Could you change the int to a string and throw each char into an array.
Put 1004 into an array like: [1][0][0][4] and then go through the array and change the 0's to 5's and then re-create the number from a string. [1][5][5][4] = 1554.

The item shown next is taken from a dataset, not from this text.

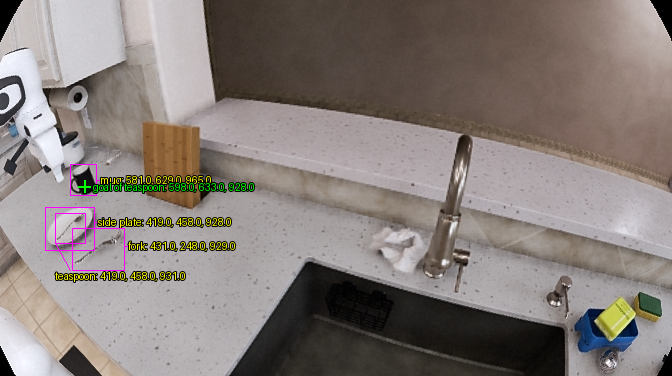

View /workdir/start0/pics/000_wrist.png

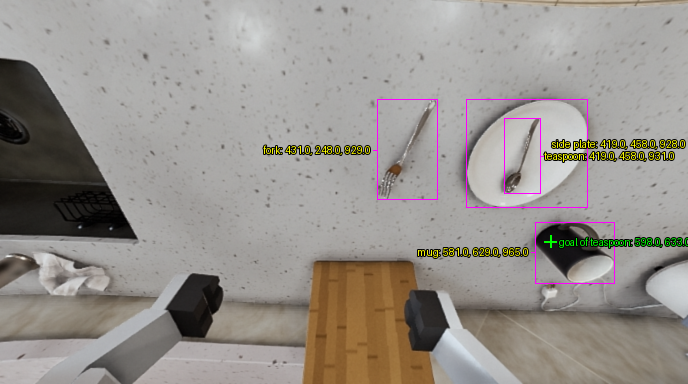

If regular expression can be used, following is the code in java..
Please comment if there are any errors.

import java.util.regex.Pattern;
import java.util.regex.Matcher;

public class Test {
	
	public static void main(String args[]){
		
		int a[] = {3, 89, 4, 45, 233, 900004, 30, 606, 670, 8097};
		
		Pattern pat = Pattern.compile("0");
		
		for(int i=0; i<a.length; i++){
		Matcher mat = pat.matcher(""+a[i]);		
		a[i] = Integer.parseInt(mat.replaceAll("5"));
		System.out.println(a[i]);
		}
		
		
	}
}

Here is a simple Python code.

def replace0to5 (num):
m = 10
n = 1
d = len(str(num))

for i in xrange(d):
if ((num % m) / n == 0):
num = num + n * 5
m = m * 10
n = n * 10

return num

Ankush's code worked for me

simple O(n) solution in ruby

# O(n)
def replace_zeroes zero_arr = []
  0.upto(zero_arr.size) {|i| zero_arr[i] += 5 if zero_arr[i] == 0}
  zero_arr
end

public class ArrEx{
        public static void main(String[] arg)
        {
                int arr[] = {1,4,0,2,5,0,6};
                for(int i=0; i<arr.length; i++)
                {
                        if(arr[i]==0)
                        {
                                arr[i]=5;
                        }
                }

                for(int x:arr)
                {
                        System.out.println(x);
                }
        }
}

public class ArrEx{
        public static void main(String[] arg)
        {
                int arr[] = {1,4,0,2,5,0,6};
                for(int i=0; i<arr.length; i++)
                {
                        if(arr[i]==0)
                        {
                                arr[i]=5;
                        }
                }

                for(int x:arr)
                {
                        System.out.println(x);
                }
        }
}

if you find zero anywhere , do 0! + 0! +0 ! +0! + 0! for five you will get value 5 as 0! = 1.